Cultivating crops often involves routine thinning and weeding of the crops. Thinning a field of plants can include destroying and/or removing certain plants in order to maintain a desired spacing between remaining plants (e.g., saved plants). Weeding a field of plants can include destroying and/or removing undesired growths located in proximity to the plants. Thinning and weeding are often performed manually using a standard garden tool (e.g., a hoe) to remove a plant or weed, which can be a laborious task. Thinning and weeding may also be performed using chemical treatments (e.g., fertilizers or herbicides) that may be sprayed on the plants and weeds to chemically kill the plants and weeds. Such chemical treatments can require precise application, may be limited in chemical effectiveness, and may be prohibited on certain (e.g., organic) farms. Additionally, manual and chemical thinning and weeding techniques may be associated with significant costs, risks to personnel safety, and risks to food safety.

SUMMARY

The invention involves a realization that mechanically thinning and weeding plants in an automated manner can increase the precision of a thinning and weeding operation, while eliminating the need to use chemical treatments, eliminating disadvantages associated with such treatments, and reducing costs associated with manual thinning and weeding operations.

One aspect of the invention features a method of selectively eradicating plants, including generating images of multiple plants arranged in a bed using a machine vision system mounted to a platform moving along the bed, determining respective locations of the multiple plants from the generated images, selecting from among the multiple plants one or more target plants to be eradicated, and eradicating the one or more target plants by forcing the one or more target plants into the bed using a plunger moving along the bed.

Another aspect of the invention features a plant eradication system that includes a machine vision system that is configured to generate images of multiple plants arranged in a bed and determine respective locations of the multiple plants while the plant eradication system is moved in a direction along the bed, a controller that is configured to select one or more target plants from among the multiple plants that should be eradicated, the controller being communicably coupled to the machine vision system, and a plunger that is operable to eradicate the one or more target plants by forcing the one or more target plants into the bed as the plant eradication system is moved in the direction along the bed, the plunger being communicably coupled to the controller.

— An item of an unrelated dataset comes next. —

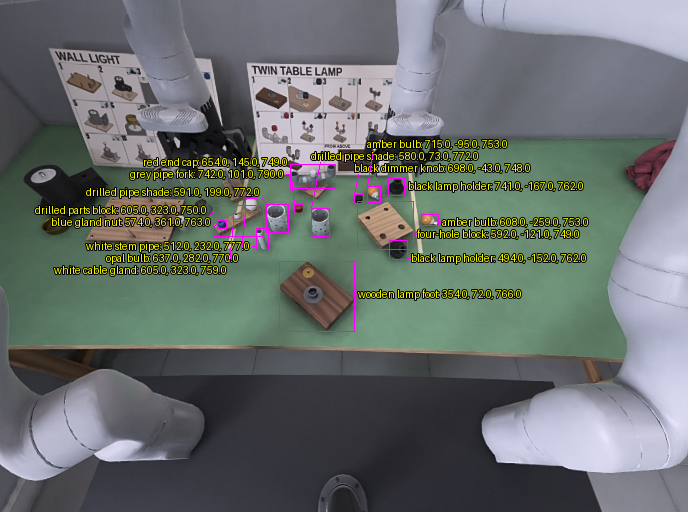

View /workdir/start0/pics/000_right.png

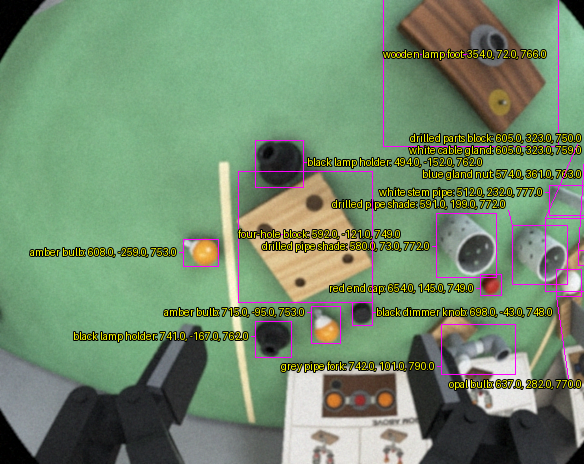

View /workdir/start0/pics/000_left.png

In some embodiments, the machine vision system includes at least one camera that is directed towards the bed and a processor that is operable to analyze the images.

In certain embodiments, the machine vision system includes at least one hood that surrounds the at least one camera.

In some embodiments, the method further includes identifying the multiple plants in the image using a recognition algorithm.

In certain embodiments, the multiple plants include one or more of beets, carrots, lettuce, romaine, onions, parsnips, radishes, rutabagas, spinach, corn, and turnips.

In some embodiments, determining the respective locations of the multiple plants includes analyzing the images using a blog analysis algorithm.

In certain embodiments, selecting the one or more target plants includes comparing the respective locations of the multiple plants to a predetermined spacing.

In some embodiments, the method further includes identifying one or more plants that are positioned within the predetermined spacing as the one or more target plants.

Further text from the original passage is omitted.